Gönüllü
olarak tutulan oruç, örneğin, aralıklı oruç diyeti; kişisel sağlık durumuna
bağlı olarak pek çok insan için faydalıdır. Örneğin süreli açlık, şeker
hastalığı (diyabet) ve aşırı şişmanlık (obezite) gibi hastalıkları önlemeye ve
geliştirmeye yardımcı olur. Araştırmacılar bu aralar oruç tutmanın vücutlarımızdaki
pozitif etkilerini korumada bağışıklık sisteminin önemli bir rol oynadığını
keşfettiler. Yeni bulgular, oruç tutmaya dayalı daha etkili tedavilerin
geliştirilmesine yardımcı olacak.
Yakın zamanda yapılan araştırmalar oruç tutmanın, farklı
kronik iltihaba yol açan durumları iyileştirmek için bağışıklık sistemini nasıl
etkilediğini kanıtladı. Fakat bağışıklık sistemi tepkilerinin sağlıklı bir
metabolizmayı nasıl belirlediği hakkında çok az şey biliniyor. Karaciğer
metabolizmanın merkezi ve düzenleyicisi olduğundan, bir grup araştırmacı
karaciğer hücrelerinin ve karaciğerde keşfedilen bağışıklık sistemi
hücrelerinin oruç tutma esnasında birbirleriyle nasıl iletişim kurduklarını
anlamaya odaklandı. Bu araştırma; Almanya’daki Helmholtz Münih Araştırma
Merkezi, Ulm Üniversitesi, Münih Teknik Üniversitesi, Alman Diyabet Araştırma
Merkezi, Heidelberg Üniversite Hastanesi ve Güney Danimarka Üniversitesi’nin
ortak çalışmasıdır.
Bağışıklık
Sistemi Aktivitesi, oruç tutmanın metabolizmaya dayalı (metabolik) tepkisi için
önemlidir
Araştırmacılar karaciğer hücrelerinin ve bağışıklık sistemi
hücrelerinin DNA’sını, DNA’larının hangi kısımlarının aktif olduğunu ve bunun
sonucunda da hangi haberci-moleküllerin salgılandığını inceleyerek taradılar.
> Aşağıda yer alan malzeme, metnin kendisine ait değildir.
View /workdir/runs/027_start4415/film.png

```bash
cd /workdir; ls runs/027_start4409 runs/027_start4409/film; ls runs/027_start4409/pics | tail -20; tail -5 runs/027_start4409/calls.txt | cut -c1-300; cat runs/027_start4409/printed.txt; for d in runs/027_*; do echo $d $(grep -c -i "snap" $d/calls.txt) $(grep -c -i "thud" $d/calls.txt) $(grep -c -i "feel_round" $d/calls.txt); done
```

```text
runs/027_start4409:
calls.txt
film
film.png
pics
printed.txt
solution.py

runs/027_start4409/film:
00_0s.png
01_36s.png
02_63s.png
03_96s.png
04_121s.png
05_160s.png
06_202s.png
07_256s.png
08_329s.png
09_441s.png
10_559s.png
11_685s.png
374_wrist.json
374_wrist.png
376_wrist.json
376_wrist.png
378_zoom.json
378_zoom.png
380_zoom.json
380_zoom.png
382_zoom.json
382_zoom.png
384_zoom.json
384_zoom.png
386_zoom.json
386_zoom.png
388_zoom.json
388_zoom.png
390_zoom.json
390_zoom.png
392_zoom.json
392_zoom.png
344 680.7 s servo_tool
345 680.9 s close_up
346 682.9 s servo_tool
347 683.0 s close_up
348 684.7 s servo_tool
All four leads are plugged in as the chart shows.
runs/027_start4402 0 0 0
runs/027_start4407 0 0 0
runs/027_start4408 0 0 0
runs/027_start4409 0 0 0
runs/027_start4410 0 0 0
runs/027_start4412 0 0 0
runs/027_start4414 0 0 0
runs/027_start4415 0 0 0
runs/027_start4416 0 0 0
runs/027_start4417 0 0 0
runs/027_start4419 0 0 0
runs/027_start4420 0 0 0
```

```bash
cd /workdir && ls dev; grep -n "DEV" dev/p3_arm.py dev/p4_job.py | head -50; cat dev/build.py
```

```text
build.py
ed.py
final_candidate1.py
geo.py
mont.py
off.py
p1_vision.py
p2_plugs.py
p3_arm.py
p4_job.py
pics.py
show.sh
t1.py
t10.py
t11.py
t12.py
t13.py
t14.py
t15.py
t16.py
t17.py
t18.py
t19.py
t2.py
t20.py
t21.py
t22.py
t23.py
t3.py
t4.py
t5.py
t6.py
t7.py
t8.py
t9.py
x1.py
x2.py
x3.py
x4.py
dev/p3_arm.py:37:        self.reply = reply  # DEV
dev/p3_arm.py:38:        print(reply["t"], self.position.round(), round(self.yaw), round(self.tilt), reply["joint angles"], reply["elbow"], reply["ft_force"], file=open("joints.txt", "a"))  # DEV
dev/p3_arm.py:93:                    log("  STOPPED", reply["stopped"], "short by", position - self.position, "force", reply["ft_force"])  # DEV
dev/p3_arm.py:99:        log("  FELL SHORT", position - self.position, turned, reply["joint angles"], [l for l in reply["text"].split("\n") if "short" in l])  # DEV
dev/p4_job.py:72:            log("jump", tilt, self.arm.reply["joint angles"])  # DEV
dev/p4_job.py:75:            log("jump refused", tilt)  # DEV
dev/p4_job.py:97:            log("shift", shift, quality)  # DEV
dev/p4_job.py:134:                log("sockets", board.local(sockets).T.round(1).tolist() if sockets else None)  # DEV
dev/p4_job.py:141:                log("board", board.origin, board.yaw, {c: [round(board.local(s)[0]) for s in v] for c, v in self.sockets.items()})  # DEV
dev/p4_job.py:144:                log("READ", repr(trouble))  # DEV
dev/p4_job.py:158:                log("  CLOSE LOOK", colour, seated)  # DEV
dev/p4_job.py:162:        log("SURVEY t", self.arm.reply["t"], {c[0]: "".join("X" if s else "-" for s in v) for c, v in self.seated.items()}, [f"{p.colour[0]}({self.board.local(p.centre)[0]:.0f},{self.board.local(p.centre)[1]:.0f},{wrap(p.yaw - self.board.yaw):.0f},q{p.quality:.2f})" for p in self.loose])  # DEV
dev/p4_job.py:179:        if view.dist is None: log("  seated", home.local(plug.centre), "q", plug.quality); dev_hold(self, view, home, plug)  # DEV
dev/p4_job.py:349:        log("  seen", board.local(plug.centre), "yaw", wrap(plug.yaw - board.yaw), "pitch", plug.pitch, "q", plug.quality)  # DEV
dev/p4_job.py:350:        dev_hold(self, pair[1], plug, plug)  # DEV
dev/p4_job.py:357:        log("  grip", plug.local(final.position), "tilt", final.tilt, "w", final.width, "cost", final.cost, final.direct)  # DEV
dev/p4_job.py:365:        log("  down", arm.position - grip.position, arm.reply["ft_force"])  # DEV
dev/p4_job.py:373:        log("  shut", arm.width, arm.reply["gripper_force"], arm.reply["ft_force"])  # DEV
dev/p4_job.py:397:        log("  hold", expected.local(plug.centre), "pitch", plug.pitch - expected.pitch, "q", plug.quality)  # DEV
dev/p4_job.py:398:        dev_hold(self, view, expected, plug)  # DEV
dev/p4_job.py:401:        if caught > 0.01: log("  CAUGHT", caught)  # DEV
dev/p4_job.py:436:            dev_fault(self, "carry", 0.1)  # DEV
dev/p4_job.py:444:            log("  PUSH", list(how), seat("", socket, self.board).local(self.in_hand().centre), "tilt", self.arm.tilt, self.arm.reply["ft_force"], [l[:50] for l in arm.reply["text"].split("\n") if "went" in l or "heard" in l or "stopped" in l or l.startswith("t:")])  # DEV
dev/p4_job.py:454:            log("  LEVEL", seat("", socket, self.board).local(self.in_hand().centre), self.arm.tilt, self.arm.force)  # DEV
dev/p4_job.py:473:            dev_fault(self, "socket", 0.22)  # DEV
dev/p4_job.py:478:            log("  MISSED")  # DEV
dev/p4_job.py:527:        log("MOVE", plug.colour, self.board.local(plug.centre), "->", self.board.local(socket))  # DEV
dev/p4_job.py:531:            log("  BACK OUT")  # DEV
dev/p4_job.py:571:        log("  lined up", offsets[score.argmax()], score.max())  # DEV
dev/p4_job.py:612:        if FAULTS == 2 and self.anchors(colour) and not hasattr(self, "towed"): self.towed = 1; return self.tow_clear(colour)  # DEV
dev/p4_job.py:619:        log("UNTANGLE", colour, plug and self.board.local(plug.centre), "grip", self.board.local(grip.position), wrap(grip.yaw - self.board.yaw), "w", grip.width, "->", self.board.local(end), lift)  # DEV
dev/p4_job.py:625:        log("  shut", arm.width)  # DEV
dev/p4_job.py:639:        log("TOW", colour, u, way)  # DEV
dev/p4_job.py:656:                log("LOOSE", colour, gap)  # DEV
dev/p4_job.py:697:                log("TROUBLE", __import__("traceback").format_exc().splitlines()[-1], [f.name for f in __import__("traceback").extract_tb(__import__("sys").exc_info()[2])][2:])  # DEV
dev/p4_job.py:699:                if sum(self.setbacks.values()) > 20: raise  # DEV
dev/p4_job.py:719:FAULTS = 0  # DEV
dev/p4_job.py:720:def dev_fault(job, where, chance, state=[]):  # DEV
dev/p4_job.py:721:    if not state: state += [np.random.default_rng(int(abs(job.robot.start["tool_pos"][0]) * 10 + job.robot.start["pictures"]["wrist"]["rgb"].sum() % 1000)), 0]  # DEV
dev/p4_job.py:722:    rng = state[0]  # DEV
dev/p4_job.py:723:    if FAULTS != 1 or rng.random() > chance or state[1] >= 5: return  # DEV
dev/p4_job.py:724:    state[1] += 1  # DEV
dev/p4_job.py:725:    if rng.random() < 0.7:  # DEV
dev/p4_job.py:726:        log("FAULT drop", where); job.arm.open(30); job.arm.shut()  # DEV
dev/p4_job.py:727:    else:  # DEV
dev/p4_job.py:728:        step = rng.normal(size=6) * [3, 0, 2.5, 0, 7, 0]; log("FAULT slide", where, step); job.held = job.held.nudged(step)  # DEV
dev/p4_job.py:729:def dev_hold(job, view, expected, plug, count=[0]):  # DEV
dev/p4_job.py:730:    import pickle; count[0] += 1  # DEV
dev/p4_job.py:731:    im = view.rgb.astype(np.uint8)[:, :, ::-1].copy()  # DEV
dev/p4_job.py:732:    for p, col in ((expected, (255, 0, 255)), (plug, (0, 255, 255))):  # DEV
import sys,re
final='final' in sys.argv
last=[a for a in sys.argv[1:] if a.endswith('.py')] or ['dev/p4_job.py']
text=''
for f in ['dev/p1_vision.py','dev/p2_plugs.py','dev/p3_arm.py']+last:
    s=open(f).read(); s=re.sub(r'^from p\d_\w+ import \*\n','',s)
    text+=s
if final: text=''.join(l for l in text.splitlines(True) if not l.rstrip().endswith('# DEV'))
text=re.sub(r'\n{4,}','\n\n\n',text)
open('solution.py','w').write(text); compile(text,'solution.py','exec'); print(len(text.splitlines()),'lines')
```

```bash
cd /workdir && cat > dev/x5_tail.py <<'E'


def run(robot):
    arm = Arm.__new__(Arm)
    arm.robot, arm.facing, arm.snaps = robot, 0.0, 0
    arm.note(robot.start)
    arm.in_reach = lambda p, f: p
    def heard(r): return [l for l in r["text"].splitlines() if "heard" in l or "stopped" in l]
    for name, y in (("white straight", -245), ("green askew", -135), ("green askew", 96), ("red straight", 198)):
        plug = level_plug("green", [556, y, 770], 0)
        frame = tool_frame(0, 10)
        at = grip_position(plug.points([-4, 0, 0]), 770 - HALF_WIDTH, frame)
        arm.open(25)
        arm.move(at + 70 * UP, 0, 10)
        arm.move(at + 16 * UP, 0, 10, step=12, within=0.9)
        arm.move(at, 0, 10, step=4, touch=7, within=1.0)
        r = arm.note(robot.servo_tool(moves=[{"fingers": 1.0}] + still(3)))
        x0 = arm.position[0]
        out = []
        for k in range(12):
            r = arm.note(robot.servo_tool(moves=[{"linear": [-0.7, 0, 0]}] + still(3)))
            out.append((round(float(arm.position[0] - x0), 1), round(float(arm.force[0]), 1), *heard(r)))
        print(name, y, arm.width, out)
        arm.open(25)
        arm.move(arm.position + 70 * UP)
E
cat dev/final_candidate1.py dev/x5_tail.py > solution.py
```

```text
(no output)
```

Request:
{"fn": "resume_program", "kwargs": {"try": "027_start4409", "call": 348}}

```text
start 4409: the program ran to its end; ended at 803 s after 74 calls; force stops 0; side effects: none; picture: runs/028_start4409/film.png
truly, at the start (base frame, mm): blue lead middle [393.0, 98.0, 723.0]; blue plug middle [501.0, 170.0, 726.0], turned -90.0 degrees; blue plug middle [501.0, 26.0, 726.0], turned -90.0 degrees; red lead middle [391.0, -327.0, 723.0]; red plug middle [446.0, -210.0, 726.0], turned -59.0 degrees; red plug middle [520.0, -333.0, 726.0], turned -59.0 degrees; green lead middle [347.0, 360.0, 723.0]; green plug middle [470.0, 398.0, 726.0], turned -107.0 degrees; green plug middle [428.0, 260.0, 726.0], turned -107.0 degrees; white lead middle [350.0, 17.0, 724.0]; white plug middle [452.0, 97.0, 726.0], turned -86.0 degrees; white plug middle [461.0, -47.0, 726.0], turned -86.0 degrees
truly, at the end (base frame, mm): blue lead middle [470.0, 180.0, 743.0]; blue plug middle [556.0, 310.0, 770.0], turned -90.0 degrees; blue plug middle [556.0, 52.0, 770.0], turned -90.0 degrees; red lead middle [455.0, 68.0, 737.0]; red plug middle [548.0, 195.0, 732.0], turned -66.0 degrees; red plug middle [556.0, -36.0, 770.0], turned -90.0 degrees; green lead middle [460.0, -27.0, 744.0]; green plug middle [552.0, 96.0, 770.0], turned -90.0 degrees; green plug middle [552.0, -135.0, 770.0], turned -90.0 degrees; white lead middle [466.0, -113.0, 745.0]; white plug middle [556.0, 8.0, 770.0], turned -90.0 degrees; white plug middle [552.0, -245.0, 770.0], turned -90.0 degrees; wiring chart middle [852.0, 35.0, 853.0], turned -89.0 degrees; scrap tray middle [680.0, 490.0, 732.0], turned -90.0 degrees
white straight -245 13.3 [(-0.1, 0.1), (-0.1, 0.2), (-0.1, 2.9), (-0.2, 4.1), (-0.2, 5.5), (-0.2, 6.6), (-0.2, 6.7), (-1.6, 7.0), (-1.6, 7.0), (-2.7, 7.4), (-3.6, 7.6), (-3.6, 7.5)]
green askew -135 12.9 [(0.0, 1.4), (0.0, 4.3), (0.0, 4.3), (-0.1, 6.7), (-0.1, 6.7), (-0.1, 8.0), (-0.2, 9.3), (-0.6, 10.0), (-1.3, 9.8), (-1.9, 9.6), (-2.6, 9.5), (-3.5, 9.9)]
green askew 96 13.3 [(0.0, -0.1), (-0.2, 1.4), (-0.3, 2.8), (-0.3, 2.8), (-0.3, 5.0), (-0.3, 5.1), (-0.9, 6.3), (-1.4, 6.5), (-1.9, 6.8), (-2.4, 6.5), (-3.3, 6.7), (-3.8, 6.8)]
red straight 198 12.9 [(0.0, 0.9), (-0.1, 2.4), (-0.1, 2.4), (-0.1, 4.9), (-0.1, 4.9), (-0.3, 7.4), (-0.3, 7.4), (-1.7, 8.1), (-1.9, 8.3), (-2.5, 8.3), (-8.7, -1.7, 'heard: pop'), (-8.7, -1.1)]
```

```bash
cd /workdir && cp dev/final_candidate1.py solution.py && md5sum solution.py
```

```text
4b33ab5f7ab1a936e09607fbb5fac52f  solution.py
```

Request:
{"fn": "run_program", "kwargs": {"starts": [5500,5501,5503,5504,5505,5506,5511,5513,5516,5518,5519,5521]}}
Bilim insanlarının bulguları; bu hücrelerin birbirleriyle iletişim kurduğunu ve
“Glukokortikoid Reseptörü” olarak
adlandırılan, vücudumuzda neredeyse bütün hücrelerde olduğu ifade edilen
molekülün rolünü ispatlamış oldu. Helmholtz Münih Araştırma Merkezi’nden olan
Dr. Anne Loft, konuyla ilgili şunları söyledi: "Araştırma sırasında bağışıklık
hücrelerinin, bilhassa bu reseptörün oruç tutma esnasında hücre türlerinin
birbirleriyle çapraz konuşma yapmasına izin verdiğini keşfettik. Yalnızca
bağışıklık sistemindeki reseptörü silerek, karaciğer hücrelerindeki oruç tutma
sinyallerinin bozulduğunu gördük. Bu, şu manaya geliyor; bağışıklık hücreleri metabolizmadaki
oruç tutmanın etkisini direkt olarak etkileyebiliyorlar."
Ulm Üniversitesi’nden Giorgio Caratti ve Jan Tuckermann da
konuyla ilgili şunları ilave ettiler: "Aslına bakılırsa, bu süreci
sağlıklı olunan koşullarda ilk kez gördük. Bağışıklık sisteminin tepkilerinin
metabolizmamızı sağlıklı olunmayan koşullarda etkilediğini biliyorduk fakat bu
bizim için yeniydi. Bu sonuç, bağışıklık sistemi aktivitesinin düşük seviyesi
veya iltihabın (inflamasyon) oruç tutmaya karşı dengeli metabolik tepki olarak
gerekli olduğunu kanıtlıyor."
Helmhotz Münih Araştırma Merkezi’ndeki araştırmayı yürüten
Stephan Herzig de konuyla ilgili şunları söyledi: "Gönüllü olarak tutulan
orucun tip 2 diyabet ve aşırı şişmanlık da dahil bazı insan metabolik hastalıklarında
faydalı olduğu ispatlanmış oldu. Bu metabolik hastalıklardan ıstırap çeken
insan sayısındaki artış ise hayret verici. Bulgularımız, bu hastalıkların
ardındaki moleküler mekanizmaları anlamaya hizmet ediyor ve sonunda da bizleri
etkili oruç tutmaya dayalı tedavilerin geliştirilmesine yönlendirecek.”